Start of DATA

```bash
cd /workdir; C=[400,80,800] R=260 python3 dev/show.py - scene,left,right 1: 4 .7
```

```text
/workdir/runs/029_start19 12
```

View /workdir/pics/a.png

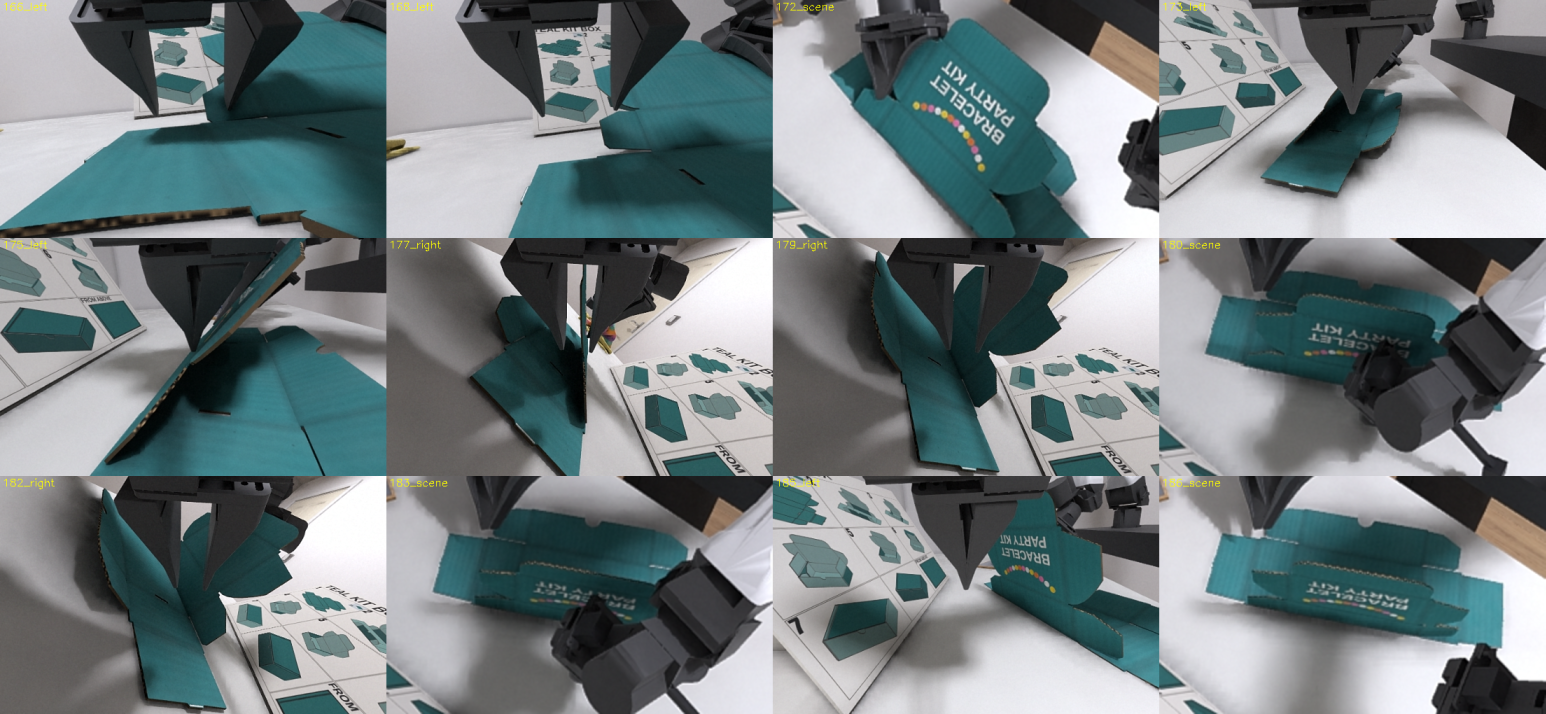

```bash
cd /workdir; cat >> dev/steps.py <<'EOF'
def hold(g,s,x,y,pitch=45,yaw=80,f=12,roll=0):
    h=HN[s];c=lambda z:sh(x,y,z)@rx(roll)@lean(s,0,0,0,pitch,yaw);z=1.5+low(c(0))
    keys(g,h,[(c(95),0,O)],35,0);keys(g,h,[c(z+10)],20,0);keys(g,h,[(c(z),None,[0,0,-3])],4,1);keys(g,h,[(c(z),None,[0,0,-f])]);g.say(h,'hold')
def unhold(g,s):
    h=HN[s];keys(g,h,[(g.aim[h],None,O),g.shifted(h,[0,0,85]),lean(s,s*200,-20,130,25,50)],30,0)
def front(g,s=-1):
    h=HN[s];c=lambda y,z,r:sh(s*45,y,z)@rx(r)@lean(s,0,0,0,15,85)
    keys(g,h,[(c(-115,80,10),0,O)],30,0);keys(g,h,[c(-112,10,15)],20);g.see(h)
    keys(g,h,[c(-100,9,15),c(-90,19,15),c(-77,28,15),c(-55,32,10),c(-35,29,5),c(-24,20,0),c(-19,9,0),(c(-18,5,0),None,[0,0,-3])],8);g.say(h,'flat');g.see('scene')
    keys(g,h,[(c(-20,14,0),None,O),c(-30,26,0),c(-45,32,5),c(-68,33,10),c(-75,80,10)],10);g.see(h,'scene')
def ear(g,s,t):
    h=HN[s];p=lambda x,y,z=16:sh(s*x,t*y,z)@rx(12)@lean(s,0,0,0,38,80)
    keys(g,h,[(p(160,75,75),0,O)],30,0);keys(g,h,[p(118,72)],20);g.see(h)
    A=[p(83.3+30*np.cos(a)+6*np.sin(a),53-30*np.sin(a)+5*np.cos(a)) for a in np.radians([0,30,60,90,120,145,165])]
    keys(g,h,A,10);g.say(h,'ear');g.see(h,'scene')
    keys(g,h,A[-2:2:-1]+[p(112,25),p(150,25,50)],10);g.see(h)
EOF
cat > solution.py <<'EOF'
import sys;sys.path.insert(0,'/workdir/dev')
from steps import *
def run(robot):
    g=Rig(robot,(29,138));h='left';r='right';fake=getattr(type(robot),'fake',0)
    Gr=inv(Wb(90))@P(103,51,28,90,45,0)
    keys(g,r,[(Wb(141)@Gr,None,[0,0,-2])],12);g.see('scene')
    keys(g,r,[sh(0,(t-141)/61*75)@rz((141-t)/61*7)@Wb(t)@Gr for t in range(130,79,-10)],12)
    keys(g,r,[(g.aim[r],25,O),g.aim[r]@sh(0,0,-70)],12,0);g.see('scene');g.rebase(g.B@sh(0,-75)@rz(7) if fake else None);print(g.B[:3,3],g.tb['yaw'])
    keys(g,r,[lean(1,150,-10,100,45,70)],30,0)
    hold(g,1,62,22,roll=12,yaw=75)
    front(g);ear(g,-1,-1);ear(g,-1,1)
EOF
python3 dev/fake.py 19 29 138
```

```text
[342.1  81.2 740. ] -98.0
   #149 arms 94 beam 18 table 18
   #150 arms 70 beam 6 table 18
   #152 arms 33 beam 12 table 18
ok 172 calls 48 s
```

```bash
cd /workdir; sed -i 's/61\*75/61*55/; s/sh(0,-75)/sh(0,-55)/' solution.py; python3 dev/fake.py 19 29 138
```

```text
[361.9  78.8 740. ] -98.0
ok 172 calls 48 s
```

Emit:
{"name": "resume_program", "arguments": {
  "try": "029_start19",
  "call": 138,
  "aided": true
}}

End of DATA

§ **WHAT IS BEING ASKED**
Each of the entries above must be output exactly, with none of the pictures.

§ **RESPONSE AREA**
```bash
cd /workdir; C=[400,80,800] R=260 python3 dev/show.py - scene,left,right 1: 4 .7
```

```text
/workdir/runs/029_start19 12
```

View /workdir/pics/a.png


```bash
cd /workdir; cat >> dev/steps.py <<'EOF'
def hold(g,s,x,y,pitch=45,yaw=80,f=12,roll=0):
    h=HN[s];c=lambda z:sh(x,y,z)@rx(roll)@lean(s,0,0,0,pitch,yaw);z=1.5+low(c(0))
    keys(g,h,[(c(95),0,O)],35,0);keys(g,h,[c(z+10)],20,0);keys(g,h,[(c(z),None,[0,0,-3])],4,1);keys(g,h,[(c(z),None,[0,0,-f])]);g.say(h,'hold')
def unhold(g,s):
    h=HN[s];keys(g,h,[(g.aim[h],None,O),g.shifted(h,[0,0,85]),lean(s,s*200,-20,130,25,50)],30,0)
def front(g,s=-1):
    h=HN[s];c=lambda y,z,r:sh(s*45,y,z)@rx(r)@lean(s,0,0,0,15,85)
    keys(g,h,[(c(-115,80,10),0,O)],30,0);keys(g,h,[c(-112,10,15)],20);g.see(h)
    keys(g,h,[c(-100,9,15),c(-90,19,15),c(-77,28,15),c(-55,32,10),c(-35,29,5),c(-24,20,0),c(-19,9,0),(c(-18,5,0),None,[0,0,-3])],8);g.say(h,'flat');g.see('scene')
    keys(g,h,[(c(-20,14,0),None,O),c(-30,26,0),c(-45,32,5),c(-68,33,10),c(-75,80,10)],10);g.see(h,'scene')
def ear(g,s,t):
    h=HN[s];p=lambda x,y,z=16:sh(s*x,t*y,z)@rx(12)@lean(s,0,0,0,38,80)
    keys(g,h,[(p(160,75,75),0,O)],30,0);keys(g,h,[p(118,72)],20);g.see(h)
    A=[p(83.3+30*np.cos(a)+6*np.sin(a),53-30*np.sin(a)+5*np.cos(a)) for a in np.radians([0,30,60,90,120,145,165])]
    keys(g,h,A,10);g.say(h,'ear');g.see(h,'scene')
    keys(g,h,A[-2:2:-1]+[p(112,25),p(150,25,50)],10);g.see(h)
EOF
cat > solution.py <<'EOF'
import sys;sys.path.insert(0,'/workdir/dev')
from steps import *
def run(robot):
    g=Rig(robot,(29,138));h='left';r='right';fake=getattr(type(robot),'fake',0)
    Gr=inv(Wb(90))@P(103,51,28,90,45,0)
    keys(g,r,[(Wb(141)@Gr,None,[0,0,-2])],12);g.see('scene')
    keys(g,r,[sh(0,(t-141)/61*75)@rz((141-t)/61*7)@Wb(t)@Gr for t in range(130,79,-10)],12)
    keys(g,r,[(g.aim[r],25,O),g.aim[r]@sh(0,0,-70)],12,0);g.see('scene');g.rebase(g.B@sh(0,-75)@rz(7) if fake else None);print(g.B[:3,3],g.tb['yaw'])
    keys(g,r,[lean(1,150,-10,100,45,70)],30,0)
    hold(g,1,62,22,roll=12,yaw=75)
    front(g);ear(g,-1,-1);ear(g,-1,1)
EOF
python3 dev/fake.py 19 29 138
```

```text
[342.1  81.2 740. ] -98.0
   #149 arms 94 beam 18 table 18
   #150 arms 70 beam 6 table 18
   #152 arms 33 beam 12 table 18
ok 172 calls 48 s
```

```bash
cd /workdir; sed -i 's/61\*75/61*55/; s/sh(0,-75)/sh(0,-55)/' solution.py; python3 dev/fake.py 19 29 138
```

```text
[361.9  78.8 740. ] -98.0
ok 172 calls 48 s
```

Emit:
{"name": "resume_program", "arguments": {
  "try": "029_start19",
  "call": 138,
  "aided": true
}}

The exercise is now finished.